Monday, January 25, 2021

it's hard to explain. I've read a decent bit about mental illness, I've seen friends who refuse to get help and family some of who have been blurred from being due to medication. I've always found the topic captivating, dark yes and scary yes, but enigmatic and mysterious. I've met ppl who almost brag of their struggles and those who are surprisingly open and matter of fact about it. There was also this girl once in hostel I was getting friendly with and then one late afternoon in her room (very dark I don't know why) she told me things about her family and childhood and violence which spooked me enough to avoid talking to her after that. Ive wondered many times since then if I could've helped her and I didn't. But what I feel often when I think back is not guilt but a strong sense of self preservation. 

In a similar way I have avoided some family members because I couldn't bare to see or hear them in their state of being. Sometimes it's very hard, you don't want to hurt them in the slightest but that means allowing them to bruise you quite a lot. 

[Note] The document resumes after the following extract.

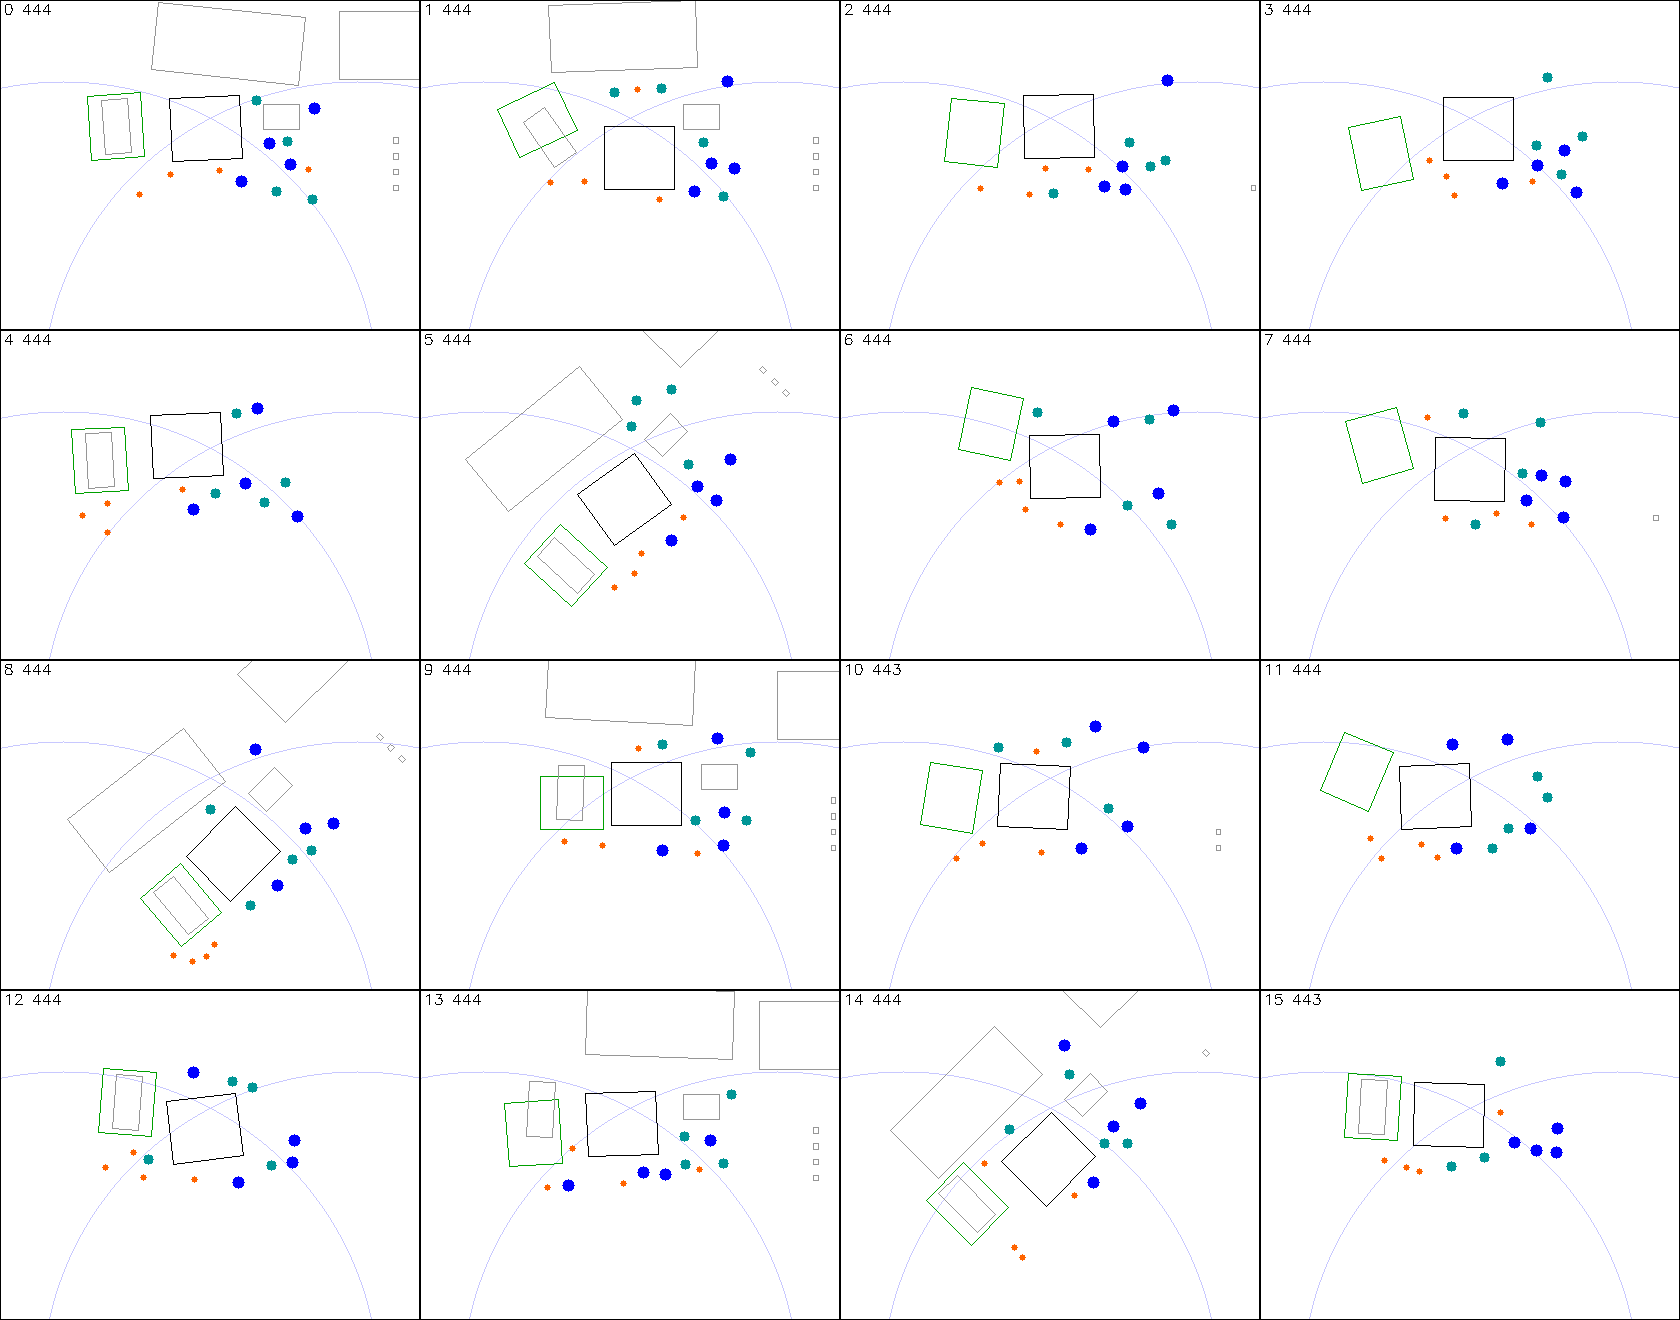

And now, now I want to read a lot more about it. I remember that time I ate that spiked chocolate on a not great day, almost dehydrated and tired, and how it felt like my mind had gone across. That was soon after reading Plath's Bell Jar. Since then I've been ever more curious, of coourse because I crossed that line back in my mind but the fact that there was a line, right there, made it all too real. 

Now I want to study it professionally I think. It's becoming more and more irresistible. And these words from The Gene keep hanging around in my head, something to the effect of (I don't remember the exact words) 'where does the illness end and the person begin' or 'how do you separate identity from the illness'.